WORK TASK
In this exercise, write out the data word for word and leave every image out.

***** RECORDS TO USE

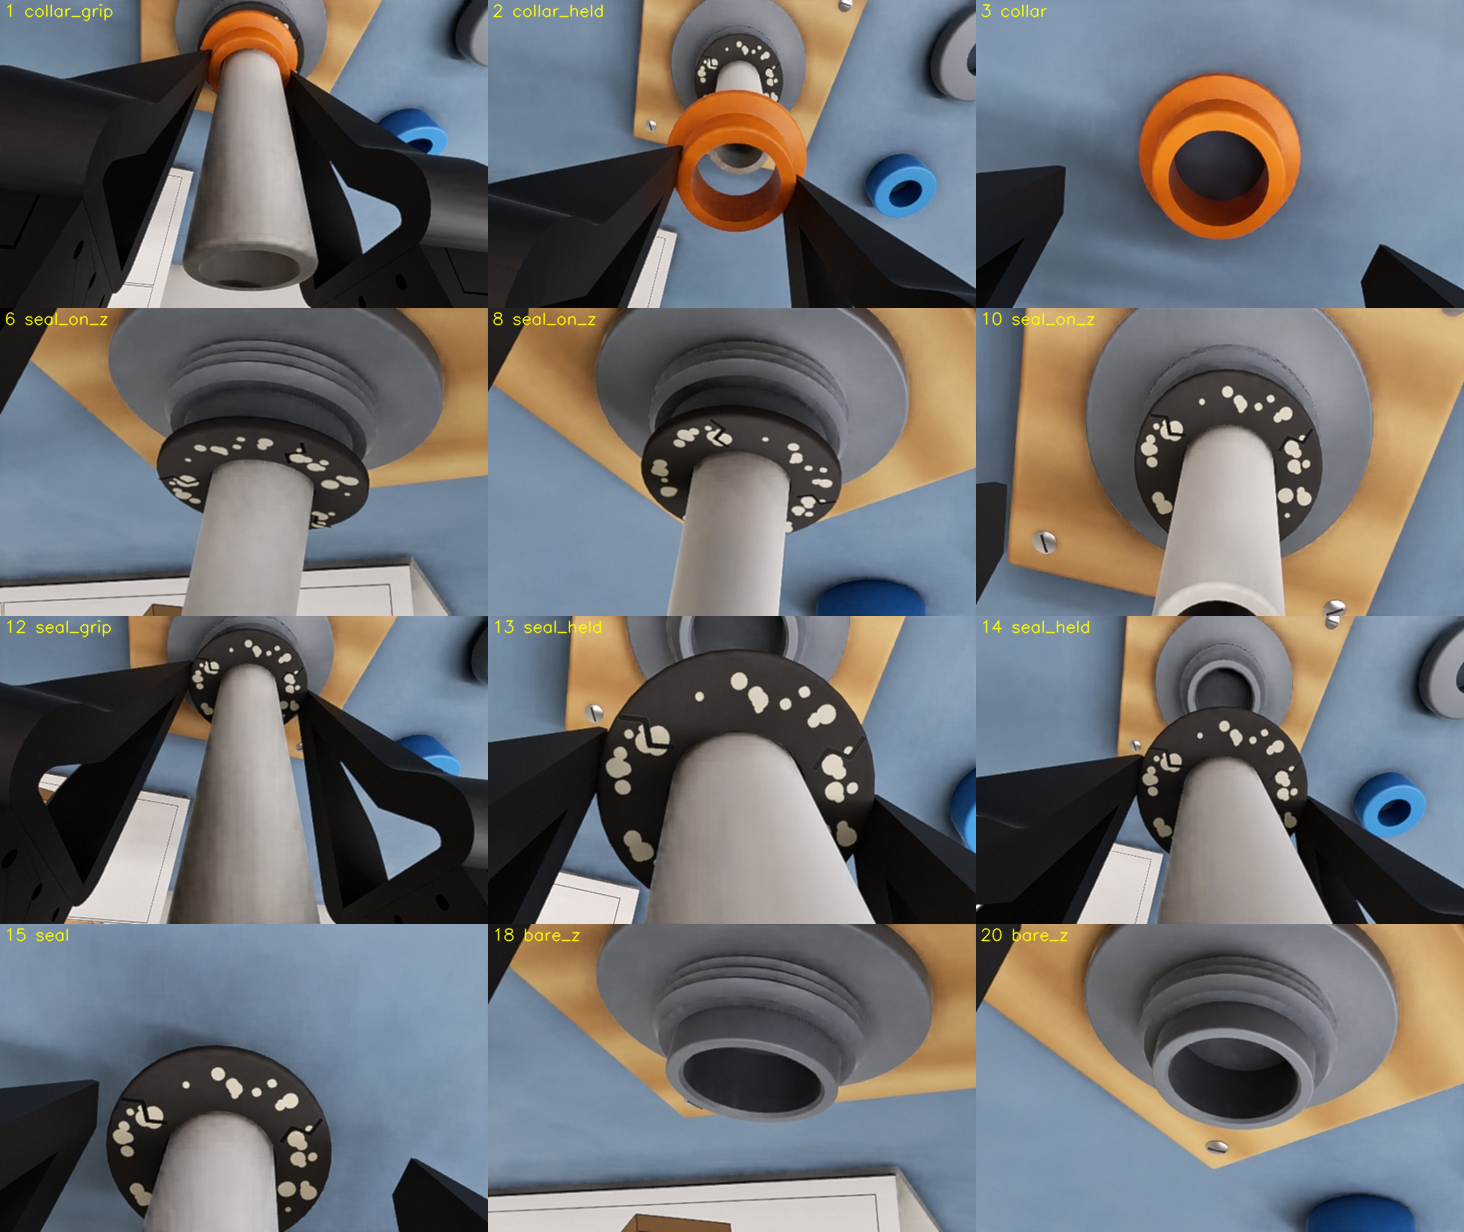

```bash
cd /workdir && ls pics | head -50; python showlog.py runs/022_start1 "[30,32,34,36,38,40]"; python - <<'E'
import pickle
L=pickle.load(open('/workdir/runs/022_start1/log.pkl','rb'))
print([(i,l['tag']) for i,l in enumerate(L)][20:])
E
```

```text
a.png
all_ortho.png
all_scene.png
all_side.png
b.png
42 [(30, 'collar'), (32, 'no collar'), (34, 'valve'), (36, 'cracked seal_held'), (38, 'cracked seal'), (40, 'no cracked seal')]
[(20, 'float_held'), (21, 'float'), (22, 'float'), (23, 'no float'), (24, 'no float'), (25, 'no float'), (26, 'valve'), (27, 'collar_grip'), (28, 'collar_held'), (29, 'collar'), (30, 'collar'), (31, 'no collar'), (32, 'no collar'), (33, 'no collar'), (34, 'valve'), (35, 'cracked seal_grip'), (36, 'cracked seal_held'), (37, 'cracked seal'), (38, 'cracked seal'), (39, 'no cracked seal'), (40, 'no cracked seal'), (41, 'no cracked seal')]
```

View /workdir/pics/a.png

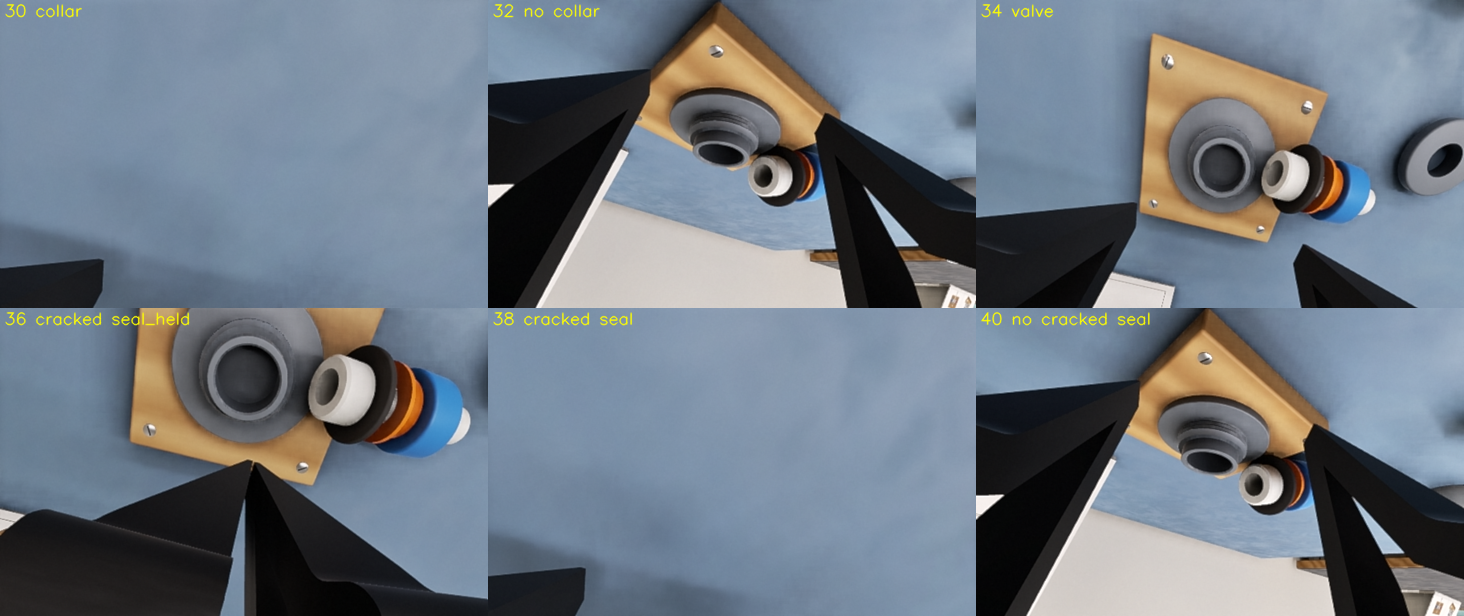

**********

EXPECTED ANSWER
```bash
cd /workdir && ls pics | head -50; python showlog.py runs/022_start1 "[30,32,34,36,38,40]"; python - <<'E'
import pickle
L=pickle.load(open('/workdir/runs/022_start1/log.pkl','rb'))
print([(i,l['tag']) for i,l in enumerate(L)][20:])
E
```

```text
a.png
all_ortho.png
all_scene.png
all_side.png
b.png
42 [(30, 'collar'), (32, 'no collar'), (34, 'valve'), (36, 'cracked seal_held'), (38, 'cracked seal'), (40, 'no cracked seal')]
[(20, 'float_held'), (21, 'float'), (22, 'float'), (23, 'no float'), (24, 'no float'), (25, 'no float'), (26, 'valve'), (27, 'collar_grip'), (28, 'collar_held'), (29, 'collar'), (30, 'collar'), (31, 'no collar'), (32, 'no collar'), (33, 'no collar'), (34, 'valve'), (35, 'cracked seal_grip'), (36, 'cracked seal_held'), (37, 'cracked seal'), (38, 'cracked seal'), (39, 'no cracked seal'), (40, 'no cracked seal'), (41, 'no cracked seal')]
```

View /workdir/pics/a.png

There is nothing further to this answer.